Second Sunday of Advent

John the Baptist Prepares the Way

Mat 3:1 In those days John the Baptist appeared in the wilderness of Judea, proclaiming,
Mat 3:2 "Repent, for the kingdom of heaven has come near."
Mat 3:3 This is the one of whom the prophet Isaiah spoke when he said, "The voice of one crying out in the wilderness: 'Prepare the way of the Lord, make his paths straight.'"
Mat 3:4 Now John wore clothing of camel's hair with a leather belt around his waist, and his food was locusts and wild honey.
Mat 3:5 Then the people of Jerusalem and all Judea were going out to him, and all the region along the Jordan,
Mat 3:6 and they were baptized by him in the river Jordan, confessing their sins.
Mat 3:7 But when he saw many Pharisees and Sadducees coming for baptism, he said to them, "You brood of vipers!
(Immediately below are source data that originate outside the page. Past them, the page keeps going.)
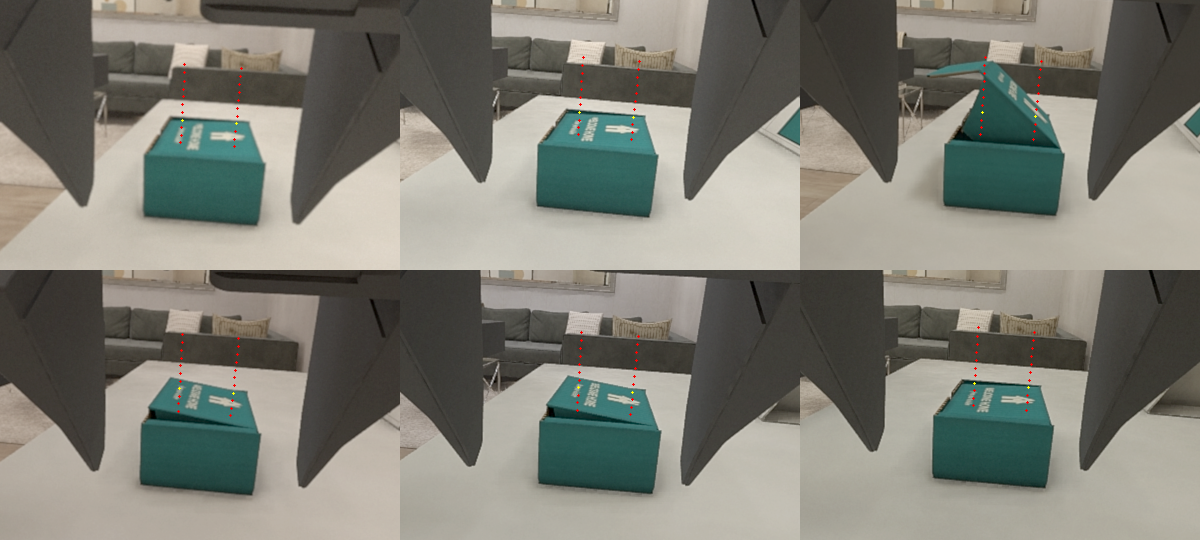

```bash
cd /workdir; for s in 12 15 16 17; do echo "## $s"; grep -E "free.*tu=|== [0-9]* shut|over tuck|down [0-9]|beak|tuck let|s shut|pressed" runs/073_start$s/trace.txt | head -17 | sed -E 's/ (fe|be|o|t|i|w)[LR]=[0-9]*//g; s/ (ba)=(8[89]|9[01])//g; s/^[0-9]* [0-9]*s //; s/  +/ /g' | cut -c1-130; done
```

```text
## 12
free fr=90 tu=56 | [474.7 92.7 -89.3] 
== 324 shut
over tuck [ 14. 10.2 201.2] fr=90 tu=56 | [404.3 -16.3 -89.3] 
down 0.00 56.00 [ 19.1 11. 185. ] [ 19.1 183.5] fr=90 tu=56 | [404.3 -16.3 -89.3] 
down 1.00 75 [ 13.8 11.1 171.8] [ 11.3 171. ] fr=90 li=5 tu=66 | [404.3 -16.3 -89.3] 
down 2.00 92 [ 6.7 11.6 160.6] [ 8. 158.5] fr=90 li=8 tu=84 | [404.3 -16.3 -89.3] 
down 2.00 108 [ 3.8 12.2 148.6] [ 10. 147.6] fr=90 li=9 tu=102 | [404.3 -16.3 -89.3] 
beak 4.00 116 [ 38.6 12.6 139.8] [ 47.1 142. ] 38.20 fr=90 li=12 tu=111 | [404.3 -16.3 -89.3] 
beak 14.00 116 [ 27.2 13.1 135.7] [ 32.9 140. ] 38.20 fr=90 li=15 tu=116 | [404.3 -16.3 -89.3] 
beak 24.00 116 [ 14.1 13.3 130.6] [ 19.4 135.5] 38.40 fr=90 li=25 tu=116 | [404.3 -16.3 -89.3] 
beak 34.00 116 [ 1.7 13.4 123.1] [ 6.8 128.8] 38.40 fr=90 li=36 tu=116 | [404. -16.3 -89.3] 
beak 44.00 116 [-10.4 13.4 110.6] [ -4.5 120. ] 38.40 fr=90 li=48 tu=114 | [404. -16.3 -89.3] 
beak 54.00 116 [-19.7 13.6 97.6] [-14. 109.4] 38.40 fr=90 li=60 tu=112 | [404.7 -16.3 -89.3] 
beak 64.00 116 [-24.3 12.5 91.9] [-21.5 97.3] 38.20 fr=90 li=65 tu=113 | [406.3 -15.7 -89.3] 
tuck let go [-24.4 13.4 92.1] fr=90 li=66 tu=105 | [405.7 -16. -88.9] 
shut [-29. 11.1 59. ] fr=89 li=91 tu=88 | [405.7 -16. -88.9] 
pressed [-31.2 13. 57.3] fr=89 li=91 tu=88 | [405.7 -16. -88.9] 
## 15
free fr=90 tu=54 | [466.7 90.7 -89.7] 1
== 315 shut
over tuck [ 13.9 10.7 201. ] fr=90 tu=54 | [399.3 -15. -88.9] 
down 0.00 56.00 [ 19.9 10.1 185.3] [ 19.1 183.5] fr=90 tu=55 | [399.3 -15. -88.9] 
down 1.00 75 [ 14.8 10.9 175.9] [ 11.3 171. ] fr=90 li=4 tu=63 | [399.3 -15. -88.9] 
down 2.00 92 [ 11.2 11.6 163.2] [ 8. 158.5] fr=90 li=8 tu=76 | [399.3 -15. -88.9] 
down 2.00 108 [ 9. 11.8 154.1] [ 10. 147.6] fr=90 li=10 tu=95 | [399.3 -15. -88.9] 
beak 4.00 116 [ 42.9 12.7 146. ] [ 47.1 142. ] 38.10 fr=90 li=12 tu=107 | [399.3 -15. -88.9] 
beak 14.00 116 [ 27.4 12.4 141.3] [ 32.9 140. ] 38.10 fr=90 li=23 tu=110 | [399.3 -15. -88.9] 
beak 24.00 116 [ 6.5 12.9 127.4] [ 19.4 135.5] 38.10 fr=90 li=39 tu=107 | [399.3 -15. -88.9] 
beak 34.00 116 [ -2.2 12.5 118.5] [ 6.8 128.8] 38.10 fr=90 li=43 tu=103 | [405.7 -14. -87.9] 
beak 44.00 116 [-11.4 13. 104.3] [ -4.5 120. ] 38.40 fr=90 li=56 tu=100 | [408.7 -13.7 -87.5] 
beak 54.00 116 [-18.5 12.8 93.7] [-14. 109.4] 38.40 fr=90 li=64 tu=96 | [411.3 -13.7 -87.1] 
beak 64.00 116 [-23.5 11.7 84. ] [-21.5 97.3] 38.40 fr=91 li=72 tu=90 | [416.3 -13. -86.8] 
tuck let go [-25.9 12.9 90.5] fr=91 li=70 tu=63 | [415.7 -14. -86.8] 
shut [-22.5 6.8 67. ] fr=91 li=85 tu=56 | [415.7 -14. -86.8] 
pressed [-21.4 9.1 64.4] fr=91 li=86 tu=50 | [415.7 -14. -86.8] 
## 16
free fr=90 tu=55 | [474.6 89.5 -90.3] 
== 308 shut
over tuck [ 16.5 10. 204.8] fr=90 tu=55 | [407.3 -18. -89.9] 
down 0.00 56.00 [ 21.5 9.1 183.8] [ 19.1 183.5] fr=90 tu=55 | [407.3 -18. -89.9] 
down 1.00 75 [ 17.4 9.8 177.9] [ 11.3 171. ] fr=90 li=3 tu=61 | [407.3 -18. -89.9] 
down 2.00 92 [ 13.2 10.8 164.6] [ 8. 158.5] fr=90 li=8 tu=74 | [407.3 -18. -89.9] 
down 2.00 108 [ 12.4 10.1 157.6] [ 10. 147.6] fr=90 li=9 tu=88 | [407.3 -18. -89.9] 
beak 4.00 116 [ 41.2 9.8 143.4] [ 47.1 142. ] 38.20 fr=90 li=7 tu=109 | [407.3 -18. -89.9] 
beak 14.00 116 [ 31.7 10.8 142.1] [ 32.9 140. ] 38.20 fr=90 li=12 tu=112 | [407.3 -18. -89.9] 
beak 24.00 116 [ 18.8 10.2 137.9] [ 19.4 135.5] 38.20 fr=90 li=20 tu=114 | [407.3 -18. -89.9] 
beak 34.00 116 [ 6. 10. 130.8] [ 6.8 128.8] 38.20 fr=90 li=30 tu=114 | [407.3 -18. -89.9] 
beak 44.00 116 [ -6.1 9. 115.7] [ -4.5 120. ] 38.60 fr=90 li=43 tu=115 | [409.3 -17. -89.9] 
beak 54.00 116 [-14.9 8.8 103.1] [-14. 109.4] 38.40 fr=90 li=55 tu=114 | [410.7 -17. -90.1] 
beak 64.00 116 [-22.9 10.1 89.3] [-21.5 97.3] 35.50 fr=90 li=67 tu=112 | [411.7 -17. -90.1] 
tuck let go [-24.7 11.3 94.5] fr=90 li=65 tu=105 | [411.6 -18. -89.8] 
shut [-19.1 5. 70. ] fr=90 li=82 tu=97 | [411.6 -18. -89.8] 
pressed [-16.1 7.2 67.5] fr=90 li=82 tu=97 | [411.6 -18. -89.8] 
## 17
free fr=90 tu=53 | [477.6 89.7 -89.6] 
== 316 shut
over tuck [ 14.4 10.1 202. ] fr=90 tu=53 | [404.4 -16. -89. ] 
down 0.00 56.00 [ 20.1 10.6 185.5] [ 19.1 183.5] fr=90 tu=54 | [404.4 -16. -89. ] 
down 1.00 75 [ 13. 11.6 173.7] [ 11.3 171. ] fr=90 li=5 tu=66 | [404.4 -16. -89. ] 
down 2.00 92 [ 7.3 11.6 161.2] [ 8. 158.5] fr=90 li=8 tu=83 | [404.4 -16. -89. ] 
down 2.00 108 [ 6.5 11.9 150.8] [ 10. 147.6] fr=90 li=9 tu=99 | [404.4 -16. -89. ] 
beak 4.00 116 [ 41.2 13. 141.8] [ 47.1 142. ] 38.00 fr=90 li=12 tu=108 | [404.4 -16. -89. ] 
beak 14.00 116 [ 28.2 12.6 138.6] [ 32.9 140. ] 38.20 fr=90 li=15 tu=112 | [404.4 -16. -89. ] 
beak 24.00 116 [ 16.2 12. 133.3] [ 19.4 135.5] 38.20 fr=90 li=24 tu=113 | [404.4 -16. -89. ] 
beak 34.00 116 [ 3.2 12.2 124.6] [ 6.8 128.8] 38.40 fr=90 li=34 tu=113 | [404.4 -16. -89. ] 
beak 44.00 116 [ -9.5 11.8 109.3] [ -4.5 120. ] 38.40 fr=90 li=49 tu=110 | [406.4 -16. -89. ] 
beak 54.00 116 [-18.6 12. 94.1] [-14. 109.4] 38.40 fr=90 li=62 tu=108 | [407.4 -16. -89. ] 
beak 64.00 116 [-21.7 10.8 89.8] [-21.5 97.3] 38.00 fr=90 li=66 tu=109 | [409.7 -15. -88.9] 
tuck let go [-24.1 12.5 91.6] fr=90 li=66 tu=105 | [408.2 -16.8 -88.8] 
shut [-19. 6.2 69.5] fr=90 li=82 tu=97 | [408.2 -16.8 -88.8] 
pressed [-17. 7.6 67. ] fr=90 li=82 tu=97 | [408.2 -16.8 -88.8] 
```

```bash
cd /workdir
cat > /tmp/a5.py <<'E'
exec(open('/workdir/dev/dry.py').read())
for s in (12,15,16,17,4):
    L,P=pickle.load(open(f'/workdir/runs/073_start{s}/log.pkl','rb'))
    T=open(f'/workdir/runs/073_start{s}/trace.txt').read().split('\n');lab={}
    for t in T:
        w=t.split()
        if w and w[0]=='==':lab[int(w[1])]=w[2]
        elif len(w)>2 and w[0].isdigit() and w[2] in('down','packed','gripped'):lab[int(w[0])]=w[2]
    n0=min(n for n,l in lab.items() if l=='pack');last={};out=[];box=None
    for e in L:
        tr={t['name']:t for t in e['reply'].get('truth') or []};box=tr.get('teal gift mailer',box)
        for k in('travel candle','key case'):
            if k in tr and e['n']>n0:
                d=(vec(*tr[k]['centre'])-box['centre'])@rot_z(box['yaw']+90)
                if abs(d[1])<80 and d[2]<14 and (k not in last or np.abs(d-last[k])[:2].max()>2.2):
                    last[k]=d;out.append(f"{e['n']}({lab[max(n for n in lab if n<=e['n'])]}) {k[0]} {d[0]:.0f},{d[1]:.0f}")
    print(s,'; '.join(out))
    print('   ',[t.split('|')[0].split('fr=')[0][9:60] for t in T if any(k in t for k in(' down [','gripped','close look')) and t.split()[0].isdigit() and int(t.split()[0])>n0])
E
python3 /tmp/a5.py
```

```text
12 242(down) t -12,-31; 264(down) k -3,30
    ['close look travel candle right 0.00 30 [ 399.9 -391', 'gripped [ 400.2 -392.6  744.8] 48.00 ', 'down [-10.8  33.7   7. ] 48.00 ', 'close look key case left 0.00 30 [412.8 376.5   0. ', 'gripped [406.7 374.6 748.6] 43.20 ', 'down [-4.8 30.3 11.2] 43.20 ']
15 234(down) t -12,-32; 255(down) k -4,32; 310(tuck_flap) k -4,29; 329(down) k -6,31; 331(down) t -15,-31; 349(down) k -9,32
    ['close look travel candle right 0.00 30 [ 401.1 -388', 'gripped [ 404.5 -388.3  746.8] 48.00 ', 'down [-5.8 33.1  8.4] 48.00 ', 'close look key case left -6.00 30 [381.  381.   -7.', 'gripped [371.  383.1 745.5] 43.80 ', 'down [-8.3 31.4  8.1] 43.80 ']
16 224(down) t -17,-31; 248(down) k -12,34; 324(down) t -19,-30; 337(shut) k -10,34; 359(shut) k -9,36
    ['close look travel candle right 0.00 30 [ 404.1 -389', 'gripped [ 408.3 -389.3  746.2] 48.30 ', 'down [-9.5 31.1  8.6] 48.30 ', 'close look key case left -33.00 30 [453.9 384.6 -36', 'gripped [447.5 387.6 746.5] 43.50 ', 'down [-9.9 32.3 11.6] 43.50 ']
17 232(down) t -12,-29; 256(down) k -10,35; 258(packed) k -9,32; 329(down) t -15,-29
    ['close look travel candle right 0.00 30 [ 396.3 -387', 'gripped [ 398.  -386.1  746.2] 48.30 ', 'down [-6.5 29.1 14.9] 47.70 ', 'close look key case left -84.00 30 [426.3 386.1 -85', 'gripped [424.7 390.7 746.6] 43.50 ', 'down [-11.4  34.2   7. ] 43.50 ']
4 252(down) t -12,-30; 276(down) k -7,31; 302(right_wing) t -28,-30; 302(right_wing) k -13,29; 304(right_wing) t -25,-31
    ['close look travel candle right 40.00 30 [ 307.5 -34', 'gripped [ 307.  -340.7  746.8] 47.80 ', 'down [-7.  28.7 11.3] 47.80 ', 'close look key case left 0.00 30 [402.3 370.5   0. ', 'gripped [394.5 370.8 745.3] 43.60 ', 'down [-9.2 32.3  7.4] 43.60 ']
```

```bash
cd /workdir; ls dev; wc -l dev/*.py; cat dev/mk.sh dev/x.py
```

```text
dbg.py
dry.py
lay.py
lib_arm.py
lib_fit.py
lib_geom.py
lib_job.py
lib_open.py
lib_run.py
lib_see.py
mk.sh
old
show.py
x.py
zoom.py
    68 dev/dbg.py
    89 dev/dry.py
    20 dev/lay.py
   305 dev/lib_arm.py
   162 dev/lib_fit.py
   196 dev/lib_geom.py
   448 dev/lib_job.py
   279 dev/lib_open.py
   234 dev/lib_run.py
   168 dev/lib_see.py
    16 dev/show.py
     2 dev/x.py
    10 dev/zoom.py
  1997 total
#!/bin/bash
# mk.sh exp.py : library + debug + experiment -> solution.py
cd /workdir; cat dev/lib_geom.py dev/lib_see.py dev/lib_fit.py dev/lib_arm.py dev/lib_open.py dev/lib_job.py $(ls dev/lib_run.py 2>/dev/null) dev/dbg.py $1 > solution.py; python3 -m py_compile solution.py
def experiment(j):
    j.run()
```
Who warned you to flee from the wrath to come?
Mat 3:8 Bear fruit worthy of repentance.
Mat 3:9 Do not presume to say to yourselves, 'We have Abraham as our ancestor'; for I tell you, God is able from these stones to raise up children to Abraham.
Mat 3:10 Even now the ax is lying at the root of the trees; every tree therefore that does not bear good fruit is cut down and thrown into the fire.
Mat 3:11 "I baptize you with water for repentance, but one who is more powerful than I is coming after me; I am not worthy to carry his sandals. He will baptize you with the Holy Spirit and fire.
Mat 3:12 His winnowing fork is in his hand, and he will clear his threshing floor and will gather his wheat into the granary; but the chaff he will burn with unquenchable fire."

NSRV & Believer's Study Bible (BSB) Notes

[Mat 3:1] "John the Baptist" appears with a prophetic word that God was about to act again in history. The prophetic spirit was once more active, after a long period of silence during which much of Judaism had come to feel that God had withdrawn from involvement in their history. John announces the coming of the kingdom (a prominent theme in Matthew, mentioned some 50 times); Jesus inaugurates it. John's ministry prepares the way (Matt. 3:3), and Jesus is the Way (cf. John 14:6). John is the forerunner of the Messiah, and Jesus is the Messiah. Both John (Matt. 3:2) and Jesus (Matt. 4:17) announce that God's dynamic activity within Israel's history is about to take place, after years of apparent silence. John heralds God's reign; Jesus brings the kingdom in His own Person and ministry. His words give evidence of the kingdom's power; His deeds are the very works of the kingdom. Jesus brings the dynamic redemptive reign of God within history ahead of the final (eschatological) consummation of the kingdom of God at the end of history. The redemptive blessings of God's reign are now available. The kingdom is fulfilled within history and consummated at the end of history.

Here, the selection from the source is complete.